11. Il résulte de ces dispositions que, lorsque le préfet prend, à l'encontre d'un étranger, une décision portant obligation de quitter le territoire français ne comportant aucun délai de départ, ou lorsque l'étranger n'a pas respecté le délai qui lui était imparti pour satisfaire à cette obligation, il appartient au préfet d'assortir sa décision d'une interdiction de retour sur le territoire français, sauf dans le cas où des circonstances humanitaires y feraient obstacle. Seule la durée de cette interdiction de retour doit être appréciée au regard des quatre critères énumérés à l'article L. 612-10, à savoir la durée de la présence de l'étranger sur le territoire français, la nature et l'ancienneté de ses liens avec la France, l'existence ou non d'une précédente mesure d'éloignement et, le cas échéant, la menace pour l'ordre public que constitue sa présence sur le territoire.

12. Il ressort des termes de l'arrêté contesté que M. A a fait l'objet d'une obligation de quitter le territoire français qui n'était assortie d'aucun délai de départ volontaire. Le requérant n'allègue aucune circonstance humanitaire faisant obstacle au prononcé d'une décision d'interdiction de retour sur le territoire français. Eu égard à la durée du séjour en France de M. A et aux circonstances indiquées au point 6, et alors qu'il a déjà fait l'objet de deux mesures d'éloignement, il ne ressort pas des pièces du dossier qu'en fixant à trois ans la durée d'interdiction de retour sur le territoire français, le préfet a entaché sa décision d'une erreur d'appréciation.
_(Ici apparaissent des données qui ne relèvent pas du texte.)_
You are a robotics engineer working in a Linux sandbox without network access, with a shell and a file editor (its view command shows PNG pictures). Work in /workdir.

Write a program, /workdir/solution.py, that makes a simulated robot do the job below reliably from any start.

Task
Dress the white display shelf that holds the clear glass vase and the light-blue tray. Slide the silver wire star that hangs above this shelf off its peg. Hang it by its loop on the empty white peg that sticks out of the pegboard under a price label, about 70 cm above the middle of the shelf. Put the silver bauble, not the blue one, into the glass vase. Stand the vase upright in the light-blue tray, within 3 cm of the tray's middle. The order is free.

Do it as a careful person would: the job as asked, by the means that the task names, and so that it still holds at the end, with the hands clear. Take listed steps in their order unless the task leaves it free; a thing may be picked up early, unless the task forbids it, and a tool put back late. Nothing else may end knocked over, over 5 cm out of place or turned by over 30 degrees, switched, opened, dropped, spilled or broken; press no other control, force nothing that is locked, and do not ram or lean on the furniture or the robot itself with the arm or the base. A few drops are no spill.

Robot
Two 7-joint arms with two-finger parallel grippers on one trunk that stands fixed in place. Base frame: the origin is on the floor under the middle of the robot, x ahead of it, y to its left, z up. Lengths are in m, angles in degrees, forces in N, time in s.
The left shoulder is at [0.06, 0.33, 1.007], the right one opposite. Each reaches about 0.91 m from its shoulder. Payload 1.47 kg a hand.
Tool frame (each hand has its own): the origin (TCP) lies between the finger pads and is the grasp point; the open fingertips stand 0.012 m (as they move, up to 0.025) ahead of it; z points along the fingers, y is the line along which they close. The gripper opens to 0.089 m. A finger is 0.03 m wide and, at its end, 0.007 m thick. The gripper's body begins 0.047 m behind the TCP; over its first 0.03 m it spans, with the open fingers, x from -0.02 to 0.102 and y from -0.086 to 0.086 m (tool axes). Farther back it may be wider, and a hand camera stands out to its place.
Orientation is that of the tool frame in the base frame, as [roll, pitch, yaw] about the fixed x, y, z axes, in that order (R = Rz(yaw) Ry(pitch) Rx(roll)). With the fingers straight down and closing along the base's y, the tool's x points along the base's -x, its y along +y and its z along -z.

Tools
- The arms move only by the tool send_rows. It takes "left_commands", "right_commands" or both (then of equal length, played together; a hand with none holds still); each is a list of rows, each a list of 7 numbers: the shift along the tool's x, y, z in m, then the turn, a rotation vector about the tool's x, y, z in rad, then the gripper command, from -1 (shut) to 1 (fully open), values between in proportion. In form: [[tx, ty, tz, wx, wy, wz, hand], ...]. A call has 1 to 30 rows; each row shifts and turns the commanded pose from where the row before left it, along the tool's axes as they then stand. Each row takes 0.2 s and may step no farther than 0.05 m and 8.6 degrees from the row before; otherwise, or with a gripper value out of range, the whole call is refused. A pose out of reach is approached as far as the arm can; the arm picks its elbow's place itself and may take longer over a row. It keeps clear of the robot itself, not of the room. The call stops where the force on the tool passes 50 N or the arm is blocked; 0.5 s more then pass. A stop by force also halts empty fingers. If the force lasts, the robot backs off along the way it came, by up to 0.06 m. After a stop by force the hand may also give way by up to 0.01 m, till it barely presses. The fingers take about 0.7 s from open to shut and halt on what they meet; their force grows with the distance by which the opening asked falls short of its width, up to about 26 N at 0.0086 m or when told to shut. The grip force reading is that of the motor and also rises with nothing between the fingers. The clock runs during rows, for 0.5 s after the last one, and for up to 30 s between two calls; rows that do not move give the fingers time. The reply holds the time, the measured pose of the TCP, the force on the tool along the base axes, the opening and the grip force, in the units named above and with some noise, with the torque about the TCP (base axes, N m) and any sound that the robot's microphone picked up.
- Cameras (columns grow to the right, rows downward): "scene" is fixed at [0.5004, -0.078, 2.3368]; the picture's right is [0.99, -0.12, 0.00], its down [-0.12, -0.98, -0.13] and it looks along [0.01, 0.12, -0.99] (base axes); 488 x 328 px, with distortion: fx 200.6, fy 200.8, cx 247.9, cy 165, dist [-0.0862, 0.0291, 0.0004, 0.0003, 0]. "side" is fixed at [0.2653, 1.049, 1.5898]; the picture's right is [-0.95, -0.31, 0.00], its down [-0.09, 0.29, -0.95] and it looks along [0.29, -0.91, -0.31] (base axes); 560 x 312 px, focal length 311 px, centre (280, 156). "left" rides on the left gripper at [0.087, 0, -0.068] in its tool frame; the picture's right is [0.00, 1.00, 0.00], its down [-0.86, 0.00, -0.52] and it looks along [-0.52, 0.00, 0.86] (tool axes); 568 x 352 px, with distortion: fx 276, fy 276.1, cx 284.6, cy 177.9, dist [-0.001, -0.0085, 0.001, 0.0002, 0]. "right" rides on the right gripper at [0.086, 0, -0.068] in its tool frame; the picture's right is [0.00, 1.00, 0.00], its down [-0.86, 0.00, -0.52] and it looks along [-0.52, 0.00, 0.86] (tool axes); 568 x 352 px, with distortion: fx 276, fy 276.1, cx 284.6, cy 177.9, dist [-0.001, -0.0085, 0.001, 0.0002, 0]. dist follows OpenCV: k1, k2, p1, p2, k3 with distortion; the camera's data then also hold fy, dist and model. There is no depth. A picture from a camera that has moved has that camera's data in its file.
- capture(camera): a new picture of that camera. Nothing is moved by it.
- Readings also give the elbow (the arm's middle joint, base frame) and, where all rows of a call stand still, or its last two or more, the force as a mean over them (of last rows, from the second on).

13. Il résulte de tout ce qui précède que M. A n'est pas fondé à demander l'annulation de l'arrêté du préfet de l'Hérault en date du 25 juin 2023. Par suite, ses conclusions à fin d'annulation et d'injonction ainsi que celles présentées au titre des dispositions des articles L. 761-1 du code de justice administrative et 37 de la loi du 10 juillet 1991 doivent être rejetées.

D E C I D E :

Article 1er : Il n'y a pas lieu de statuer sur la demande d'admission au bénéfice de l'aide juridictionnelle provisoire présentée par M. A.

Article 2 : La requête de M. A est rejetée.

Article 3 : Le présent jugement sera notifié à M. B A, à Me Saihi et au préfet de l'Hérault.

Délibéré après l'audience du 29 mars 2024, à laquelle siégeaient :

Mme Poupineau, présidente,

Mme Rousseau, conseillère,

M. Frindel, conseiller.

Rendu public par mise à disposition au greffe le 19 avril 2024.

La présidente-rapporteure,

V. POUPINEAU

L'assesseure la plus ancienne,

M. ROUSSEAULa greffière,

M. D

La République mande et ordonne au préfet de l'Hérault en ce qui le concerne ou à tous commissaires de justice à ce requis en ce qui concerne les voies de droit commun, contre les parties privées, de pourvoir à l'exécution de la présente décision.